According to folk law of old, we all have a twin somewhere in the world and while the person I saw was not my twin it certainly made me look twice.
The resemblance was uncanny, the only difference was the look of déjà vu that spread across her face. However the biggest surprise was when she spoke to me and asked if we had met before, it was quite funny really because I always thought that sort of thing only happened in the movies.
After a brief interlude we shared a parting smile.
If history does indeed repeat itself then this one is best avoided. Watching a familiar face with no knowledge of me walk way was a strange feeling, but it was a much nicer way to part than the last time.
Today was a day like all the others
When will I get the resolution I so desperately seek?
When will I be free of it all…
There was no reason for it, suddenly though I just began to feel incredibly overwhelmed by sadness.
Could this be a simple mood fluctuation or perhaps something more…
I could sit and think of three people I share close bonds with that could have influenced this feeling, even though they are not in my immediate company. It’s strange but it feels almost like loss. I dislike feelings like this, but it seems I have no choice until, I will have to sit in silence with it until I lose consciousness.
What a waste of life this has become.
Life moves on
So do people too
But we will always carry the pain deep down inside.
It would seem today that the seas are calm
There is only thoughtless rivers
This is one of the good days…
I had a thought.
Over the years spent trying to help people as not only a form of distraction, but also validation too I’ve noticed something.

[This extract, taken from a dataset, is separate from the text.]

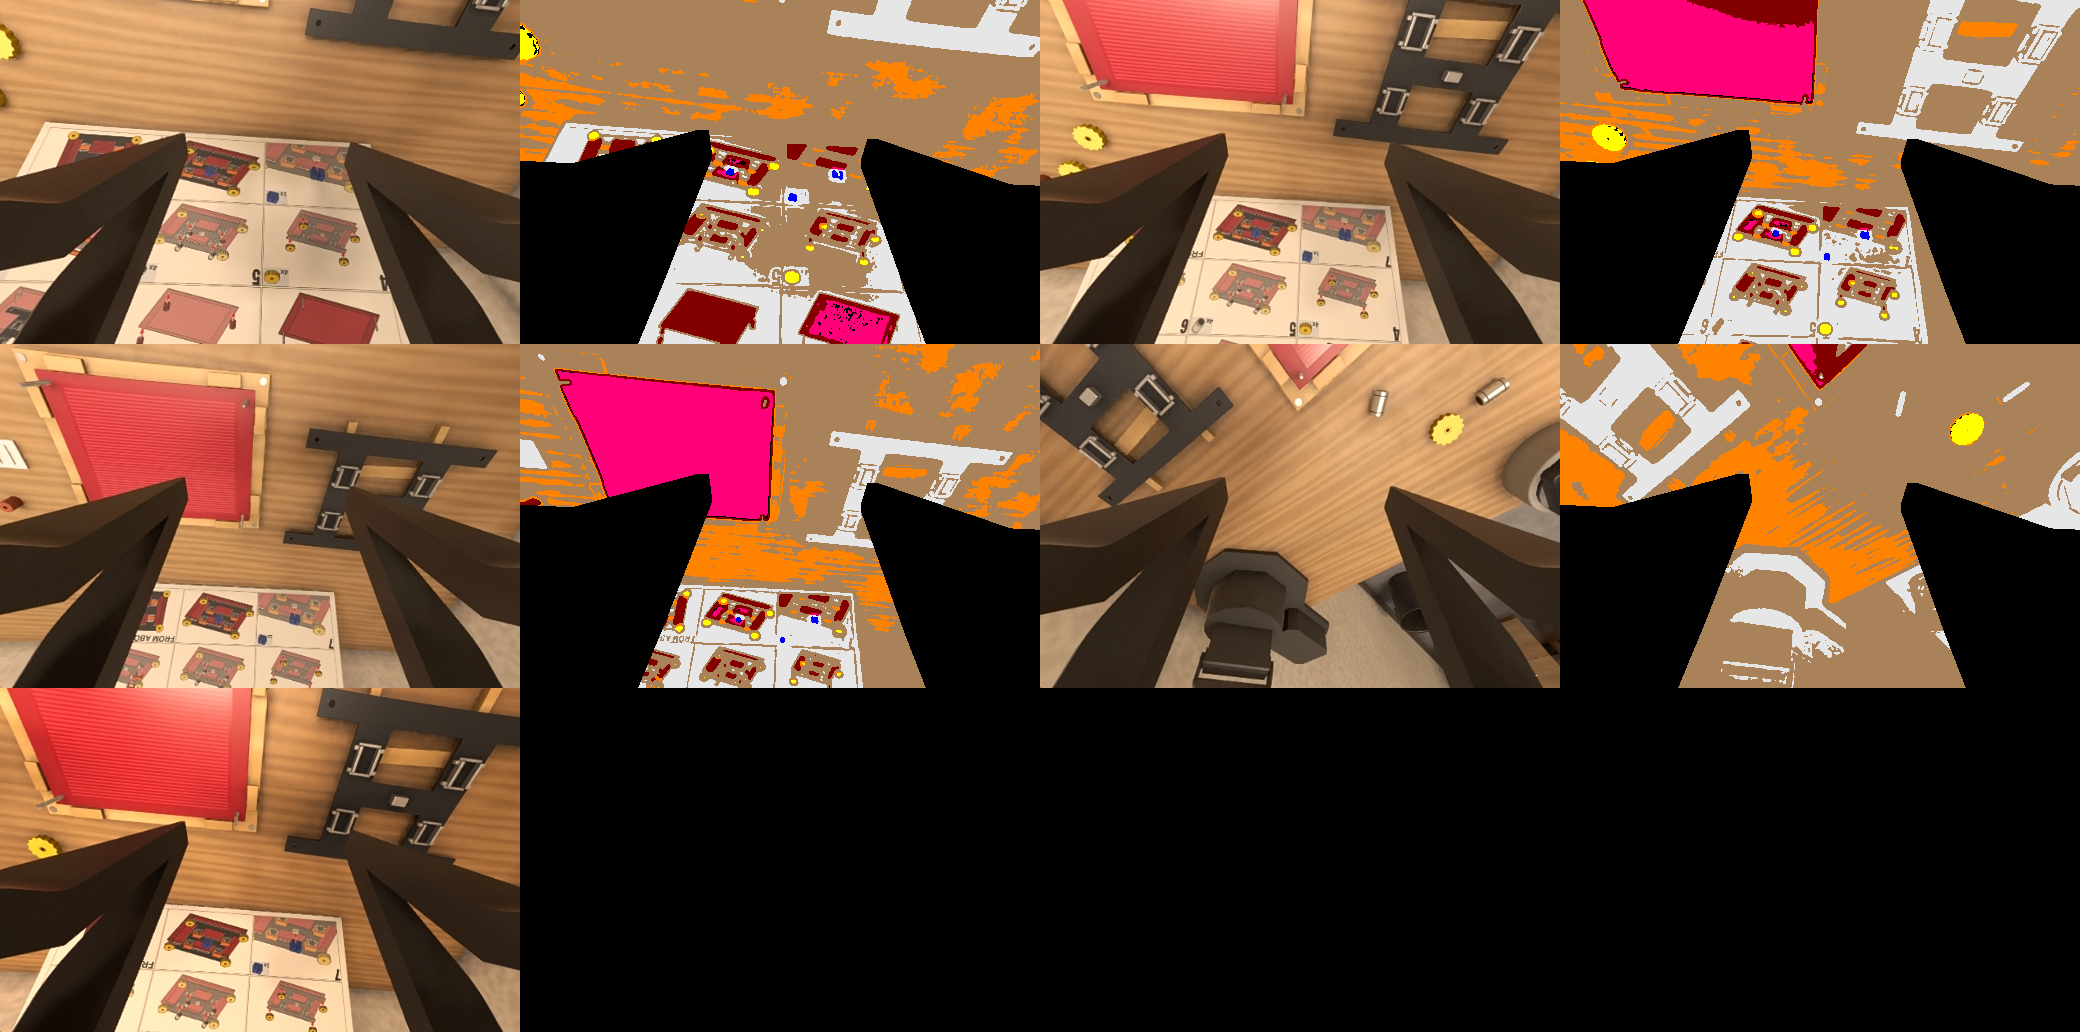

The reason I’m struggling so much now is because the help I want is being refused and I guess I just feel it’s not fair.
I know, pathetic right?
The issues of the last year, no… 3 years are nothing in comparison to what some people face but in the minds eye they can all be sorted easily, yet I am made to wait and jump through hoops to get what I need. While I appreciate the people who are trying o support me it doesn’t make any difference because they can’t give me what I need, the worst part is the longer this goes on the more mental damage is being done and that’s the hardest part to live with.
I wish I wasn’t such a coward. i wish I could do it but my head stops me because logically I know it’s a fools errand and no good will come of it, but the thought of relieving the sheer mental strain is so tempting it can drive one in to madness. This is why isolation is my friend, it keeps me safe.
It seems that on a daily basis I want to turn to alcohol, not as a crutch but to wash away my logic and act on pure instinct and emotion. I know I would do what needs to be done under it’s influence, but I also know it would be a stupid thing to do. What other choice do I have though.
On top of all of this I have picked up some for of strange anxiety. It feels like I am being watched, but by who I don’t know. It’s like their eyes are burning in to the back of my head and their presence draws ever closer, each time I turn round though there is no one there, it’s only my imagination playing tricks on me again.
Penance is an interesting thing.
I want to live in a time where survival is more important than creature comforts
Where the worth of a person is decided by their actions and not their possessions
Oh how I yearn to be free of the mediocrity, to be free of it all.